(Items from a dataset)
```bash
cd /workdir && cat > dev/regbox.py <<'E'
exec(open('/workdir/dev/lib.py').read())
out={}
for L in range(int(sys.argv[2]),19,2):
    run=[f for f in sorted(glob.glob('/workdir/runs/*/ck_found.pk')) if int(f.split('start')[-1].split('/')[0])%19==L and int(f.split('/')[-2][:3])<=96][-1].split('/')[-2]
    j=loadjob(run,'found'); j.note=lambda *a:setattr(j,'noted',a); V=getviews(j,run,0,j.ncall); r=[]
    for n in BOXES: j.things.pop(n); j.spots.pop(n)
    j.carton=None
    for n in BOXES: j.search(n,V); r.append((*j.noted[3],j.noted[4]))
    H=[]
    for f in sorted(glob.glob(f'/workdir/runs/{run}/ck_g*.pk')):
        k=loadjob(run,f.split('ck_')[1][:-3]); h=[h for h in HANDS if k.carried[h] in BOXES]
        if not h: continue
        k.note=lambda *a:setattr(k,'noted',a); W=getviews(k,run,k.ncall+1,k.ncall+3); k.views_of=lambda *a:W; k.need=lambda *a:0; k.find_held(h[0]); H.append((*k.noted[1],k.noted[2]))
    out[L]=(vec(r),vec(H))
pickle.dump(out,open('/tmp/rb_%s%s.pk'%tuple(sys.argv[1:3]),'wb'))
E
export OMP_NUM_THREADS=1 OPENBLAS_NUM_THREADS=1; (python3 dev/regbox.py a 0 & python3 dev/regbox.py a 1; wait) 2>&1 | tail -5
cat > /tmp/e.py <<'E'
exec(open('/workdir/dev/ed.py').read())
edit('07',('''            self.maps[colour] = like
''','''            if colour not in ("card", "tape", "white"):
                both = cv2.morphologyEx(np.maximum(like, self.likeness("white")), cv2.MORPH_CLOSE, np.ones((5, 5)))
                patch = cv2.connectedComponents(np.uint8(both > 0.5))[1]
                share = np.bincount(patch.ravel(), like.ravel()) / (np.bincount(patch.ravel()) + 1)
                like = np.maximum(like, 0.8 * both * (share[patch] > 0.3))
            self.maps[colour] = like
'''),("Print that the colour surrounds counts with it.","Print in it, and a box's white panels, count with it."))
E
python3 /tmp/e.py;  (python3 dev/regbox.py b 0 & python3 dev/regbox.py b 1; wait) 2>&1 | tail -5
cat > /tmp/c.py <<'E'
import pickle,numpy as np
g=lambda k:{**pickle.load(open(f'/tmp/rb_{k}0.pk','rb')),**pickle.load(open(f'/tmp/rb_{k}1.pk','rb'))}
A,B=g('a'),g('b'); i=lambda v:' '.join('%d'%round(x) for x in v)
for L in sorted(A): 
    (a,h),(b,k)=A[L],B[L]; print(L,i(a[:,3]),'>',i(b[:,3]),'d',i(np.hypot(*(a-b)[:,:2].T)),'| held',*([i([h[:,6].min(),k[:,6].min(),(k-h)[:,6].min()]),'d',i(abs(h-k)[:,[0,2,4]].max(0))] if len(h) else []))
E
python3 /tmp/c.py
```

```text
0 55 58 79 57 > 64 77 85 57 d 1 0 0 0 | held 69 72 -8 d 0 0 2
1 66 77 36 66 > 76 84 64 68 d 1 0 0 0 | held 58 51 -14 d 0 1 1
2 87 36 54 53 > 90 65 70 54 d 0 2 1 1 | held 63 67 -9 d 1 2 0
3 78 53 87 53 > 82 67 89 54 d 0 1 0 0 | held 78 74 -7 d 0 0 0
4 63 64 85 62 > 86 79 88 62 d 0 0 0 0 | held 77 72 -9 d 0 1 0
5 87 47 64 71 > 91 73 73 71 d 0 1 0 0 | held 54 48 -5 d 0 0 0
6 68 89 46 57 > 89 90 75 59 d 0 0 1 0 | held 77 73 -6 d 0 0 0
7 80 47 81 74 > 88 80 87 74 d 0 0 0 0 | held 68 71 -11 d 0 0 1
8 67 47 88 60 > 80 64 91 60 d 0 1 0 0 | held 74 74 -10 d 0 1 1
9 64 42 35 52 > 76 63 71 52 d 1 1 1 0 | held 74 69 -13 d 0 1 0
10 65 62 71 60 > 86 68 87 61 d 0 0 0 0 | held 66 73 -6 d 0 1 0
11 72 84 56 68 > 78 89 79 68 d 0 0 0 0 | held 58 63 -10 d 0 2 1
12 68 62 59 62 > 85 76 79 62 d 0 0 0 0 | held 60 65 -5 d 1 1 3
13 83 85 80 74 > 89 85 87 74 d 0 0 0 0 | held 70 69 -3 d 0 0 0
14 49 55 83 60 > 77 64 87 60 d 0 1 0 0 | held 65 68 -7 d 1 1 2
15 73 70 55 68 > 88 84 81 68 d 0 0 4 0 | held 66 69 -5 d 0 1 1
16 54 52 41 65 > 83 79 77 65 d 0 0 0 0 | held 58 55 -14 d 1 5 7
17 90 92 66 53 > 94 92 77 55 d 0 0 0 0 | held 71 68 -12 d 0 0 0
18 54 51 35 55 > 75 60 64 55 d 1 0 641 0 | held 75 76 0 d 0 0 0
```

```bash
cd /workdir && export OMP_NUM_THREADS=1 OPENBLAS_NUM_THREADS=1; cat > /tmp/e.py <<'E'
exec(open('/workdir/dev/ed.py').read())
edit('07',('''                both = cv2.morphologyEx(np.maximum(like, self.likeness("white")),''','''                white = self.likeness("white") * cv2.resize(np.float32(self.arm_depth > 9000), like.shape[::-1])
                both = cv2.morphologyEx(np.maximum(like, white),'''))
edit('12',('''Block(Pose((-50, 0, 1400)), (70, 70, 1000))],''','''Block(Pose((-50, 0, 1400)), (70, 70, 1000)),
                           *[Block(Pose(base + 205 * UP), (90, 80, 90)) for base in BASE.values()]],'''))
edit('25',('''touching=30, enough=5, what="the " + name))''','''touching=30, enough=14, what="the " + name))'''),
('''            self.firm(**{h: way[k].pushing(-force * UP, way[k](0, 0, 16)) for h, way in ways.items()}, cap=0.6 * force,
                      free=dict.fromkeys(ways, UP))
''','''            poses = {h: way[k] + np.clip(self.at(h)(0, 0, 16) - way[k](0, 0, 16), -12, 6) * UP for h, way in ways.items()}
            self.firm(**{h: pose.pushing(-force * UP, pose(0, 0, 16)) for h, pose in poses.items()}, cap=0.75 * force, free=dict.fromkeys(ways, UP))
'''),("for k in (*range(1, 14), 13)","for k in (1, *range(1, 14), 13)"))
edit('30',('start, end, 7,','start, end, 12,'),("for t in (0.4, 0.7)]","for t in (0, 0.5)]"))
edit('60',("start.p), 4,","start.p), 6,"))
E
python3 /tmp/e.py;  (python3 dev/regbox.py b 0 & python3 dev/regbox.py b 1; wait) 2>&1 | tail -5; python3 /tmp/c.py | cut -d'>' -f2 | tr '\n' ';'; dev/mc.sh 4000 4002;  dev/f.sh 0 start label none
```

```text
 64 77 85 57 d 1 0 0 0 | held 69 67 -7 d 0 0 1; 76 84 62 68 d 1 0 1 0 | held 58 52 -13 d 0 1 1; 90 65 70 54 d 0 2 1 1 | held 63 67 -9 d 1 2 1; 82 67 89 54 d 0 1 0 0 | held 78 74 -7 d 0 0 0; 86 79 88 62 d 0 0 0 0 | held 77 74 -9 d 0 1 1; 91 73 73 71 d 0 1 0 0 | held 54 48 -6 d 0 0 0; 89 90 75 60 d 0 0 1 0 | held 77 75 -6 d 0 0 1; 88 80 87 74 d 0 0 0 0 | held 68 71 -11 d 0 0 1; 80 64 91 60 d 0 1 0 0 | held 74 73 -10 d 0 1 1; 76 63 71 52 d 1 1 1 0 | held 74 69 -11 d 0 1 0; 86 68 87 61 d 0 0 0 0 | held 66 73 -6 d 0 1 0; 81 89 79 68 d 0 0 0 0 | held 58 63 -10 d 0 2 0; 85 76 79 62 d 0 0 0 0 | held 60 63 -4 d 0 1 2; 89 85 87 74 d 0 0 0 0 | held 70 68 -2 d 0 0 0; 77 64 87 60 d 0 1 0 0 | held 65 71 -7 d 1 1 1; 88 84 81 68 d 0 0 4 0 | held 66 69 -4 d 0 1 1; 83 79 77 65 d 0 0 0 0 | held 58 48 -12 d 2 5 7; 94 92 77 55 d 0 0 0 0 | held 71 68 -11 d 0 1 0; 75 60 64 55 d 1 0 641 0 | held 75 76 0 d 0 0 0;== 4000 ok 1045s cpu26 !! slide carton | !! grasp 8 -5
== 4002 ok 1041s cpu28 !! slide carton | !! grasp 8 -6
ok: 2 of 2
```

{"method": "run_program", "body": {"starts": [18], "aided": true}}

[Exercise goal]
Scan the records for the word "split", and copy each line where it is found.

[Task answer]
    run=[f for f in sorted(glob.glob('/workdir/runs/*/ck_found.pk')) if int(f.split('start')[-1].split('/')[0])%19==L and int(f.split('/')[-2][:3])<=96][-1].split('/')[-2]
        k=loadjob(run,f.split('ck_')[1][:-3]); h=[h for h in HANDS if k.carried[h] in BOXES]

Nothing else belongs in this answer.